May 15, 2014 at 9:00 am #2285
I have already graduated college with a associates degree. Most jobs require 2+ yrs experience or a bachelors degree. I should have taken an internship during my college studies but did not do so.
My question is, what is the requirements for internship? Do you need to be enrolled in classes to do an internship? I have a interview on Monday for paid internship but do not know if I qualify for internship since I am not enrolled in any classes. It is paid and I know it is not permanent but it will be work experience which I do not currently have. Any input and/or advice is greatly appreciated. Thanks all for your time
May 15, 2014 at 9:02 am #2288
Fact Sheet #71: Internship Programs Under The Fair Labor Standards Act
This fact sheet provides general information to help determine whether interns must be paid the minimum wage and overtime under the Fair Labor Standards Act for the services that they provide to “for-profit” private sector employers.
The Fair Labor Standards Act (FLSA) defines the term “employ” very broadly as including to “suffer or permit to work.” Covered and non-exempt individuals who are “suffered or permitted” to work must be compensated under the law for the services they perform for an employer. Internships in the “for-profit” private sector will most often be viewed as employment, unless the test described below relating to trainees is met.
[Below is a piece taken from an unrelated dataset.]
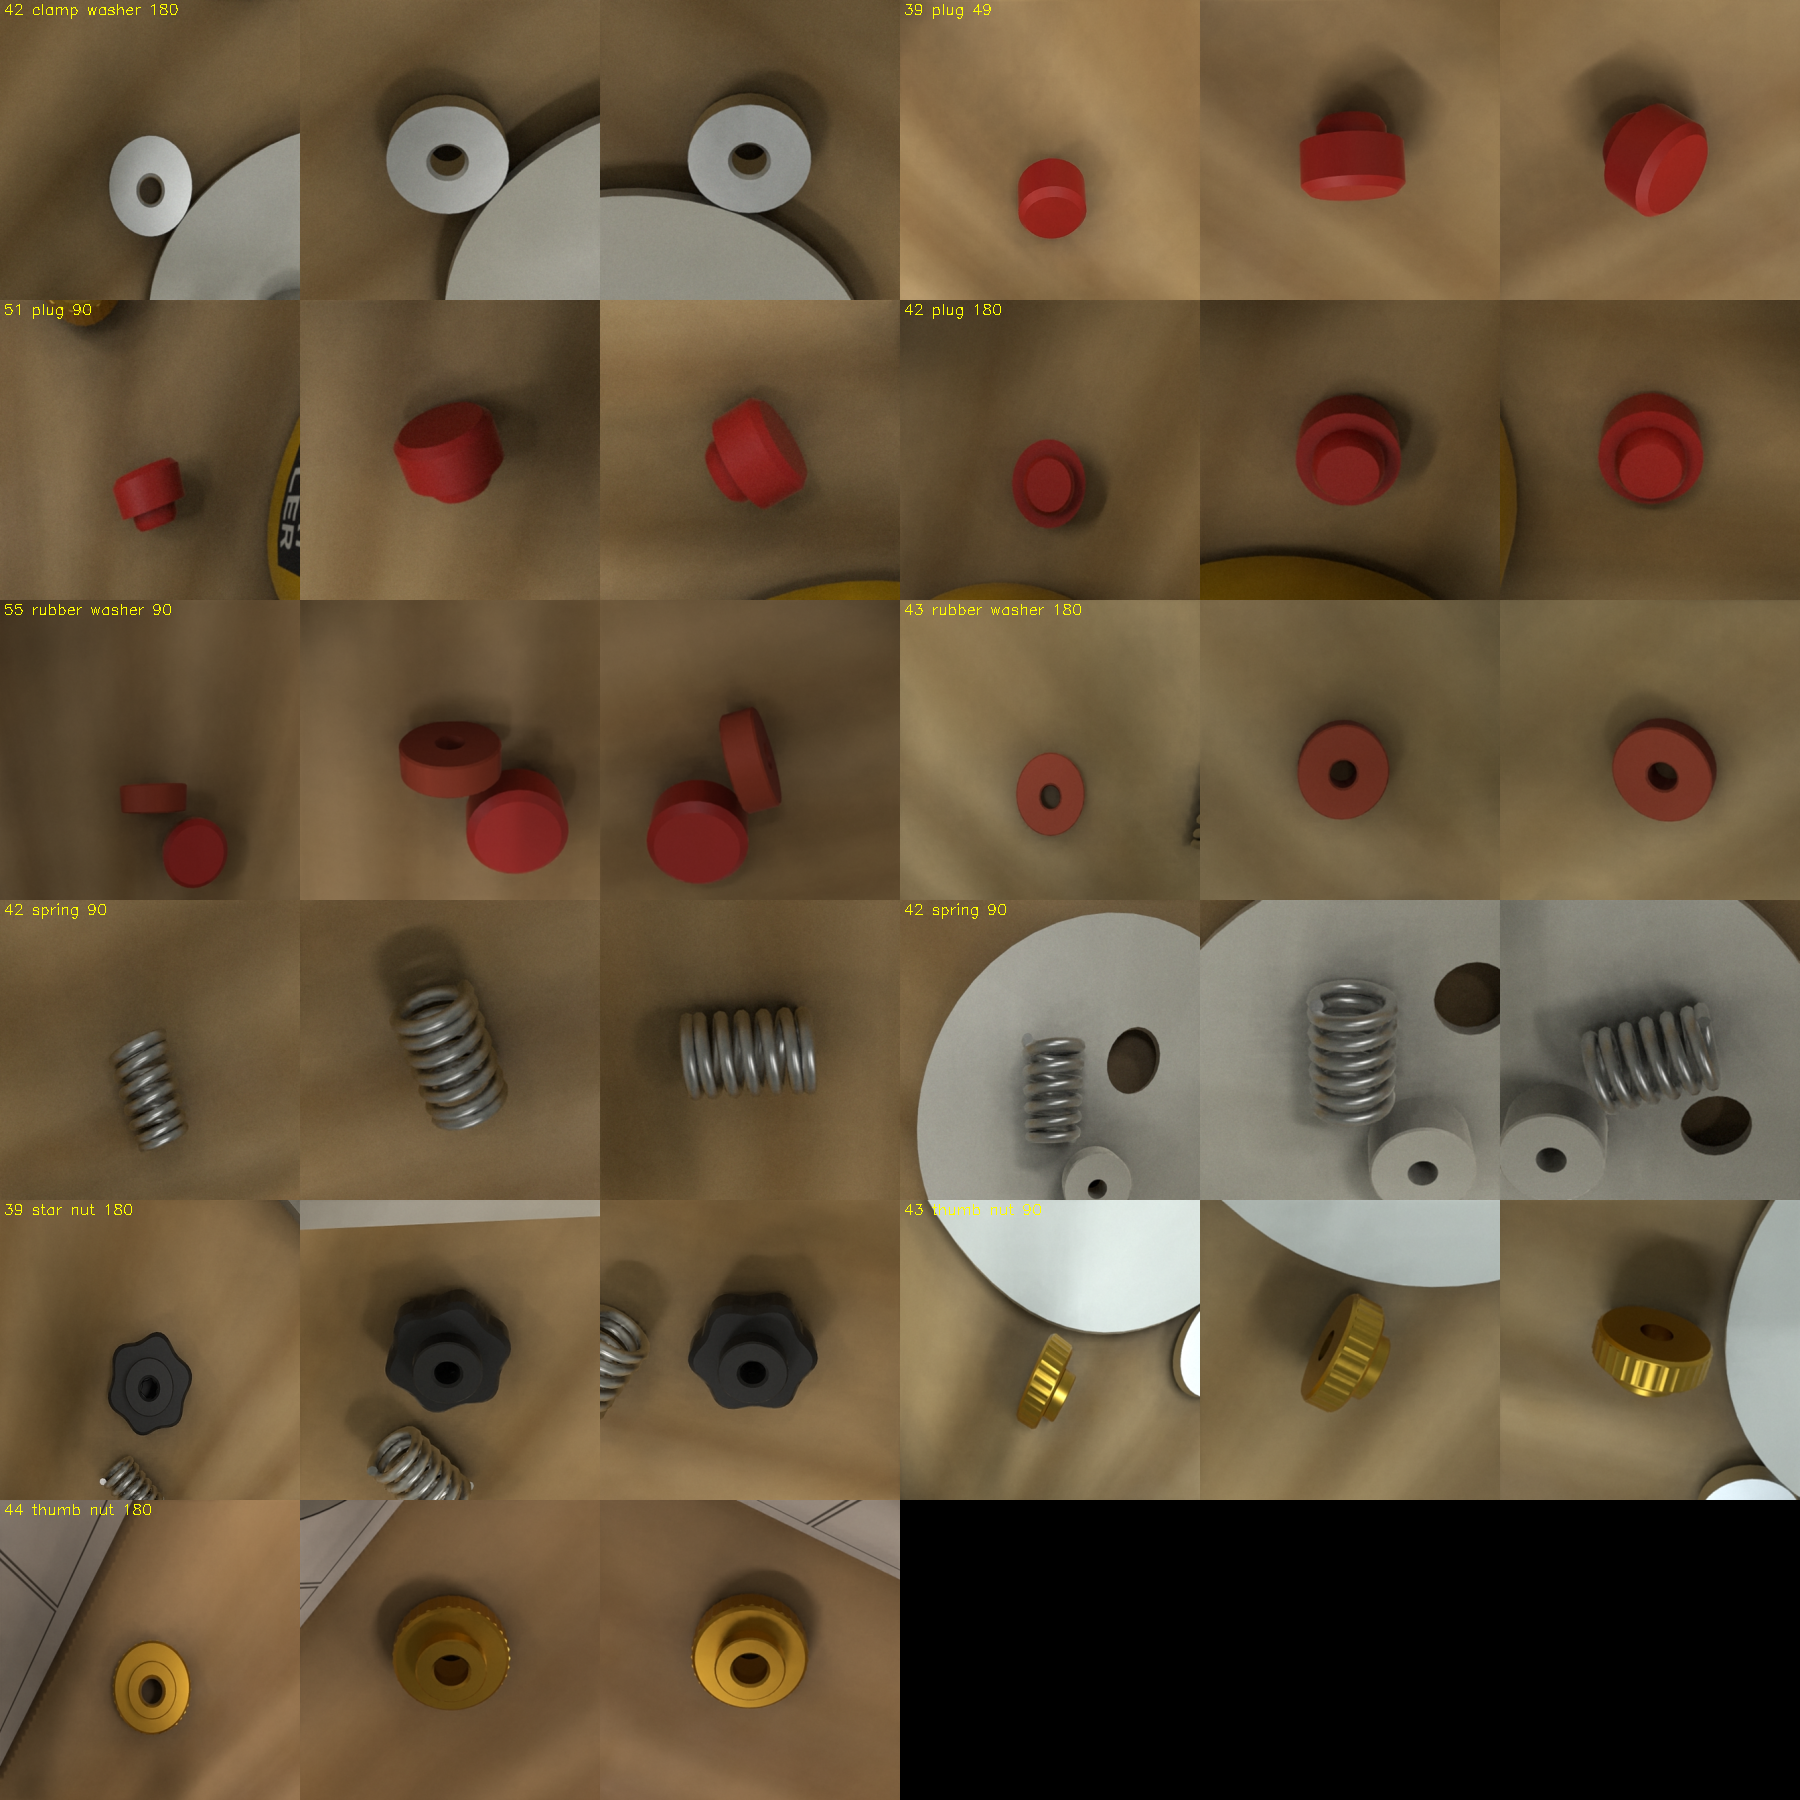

Interns in the “for-profit” private sector who qualify as employees rather than trainees typically must be paid at least the minimum wage and overtime compensation for hours worked over forty in a workweek.
The Test For Unpaid Interns
There are some circumstances under which individuals who participate in “for-profit” private sector internships or training programs may do so without compensation. The Supreme Court has held that the term “suffer or permit to work” cannot be interpreted so as to make a person whose work serves only his or her own interest an employee of another who provides aid or instruction. This may apply to interns who receive training for their own educational benefit if the training meets certain criteria. The determination of whether an internship or training program meets this exclusion depends upon all of the facts and circumstances of each such program.
The following six criteria must be applied when making this determination:
The internship, even though it includes actual operation of the facilities of the employer, is similar to training which would be given in an educational environment;
The internship experience is for the benefit of the intern;
The intern does not displace regular employees, but works under close supervision of existing staff;
The employer that provides the training derives no immediate advantage from the activities of the intern; and on occasion its operations may actually be impeded;
The intern is not necessarily entitled to a job at the conclusion of the internship; and
The employer and the intern understand that the intern is not entitled to wages for the time spent in the internship.
If all of the factors listed above are met, an employment relationship does not exist under the FLSA, and the Act’s minimum wage and overtime provisions do not apply to the intern. This exclusion from the definition of employment is necessarily quite narrow because the FLSA’s definition of “employ” is very broad. Some of the most commonly discussed factors for “for-profit” private sector internship programs are considered below.
Similar To An Education Environment And The Primary Beneficiary Of The Activity
In general, the more an internship program is structured around a classroom or academic experience as opposed
to the employer’s actual operations, the more likely the internship will be viewed as an extension of the
individual’s educational experience (this often occurs where a college or university exercises oversight over the
internship program and provides educational credit). The more the internship provides the individual with skills
that can be used in multiple employment settings, as opposed to skills particular to one employer’s operation,
the more likely the intern would be viewed as receiving training. Under these circumstances the intern does not
perform the routine work of the business on a regular and recurring basis, and the business is not dependent
upon the work of the intern. On the other hand, if the interns are engaged in the operations of the employer or
are performing productive work (for example, filing, performing other clerical work, or assisting customers),
then the fact that they may be receiving some benefits in the form of a new skill or improved work habits will
not exclude them from the FLSA’s minimum wage and overtime requirements because the employer benefits
from the interns’ work.
Displacement And Supervision Issues
If an employer uses interns as substitutes for regular workers or to augment its existing workforce during
specific time periods, these interns should be paid at least the minimum wage and overtime compensation for
hours worked over forty in a workweek.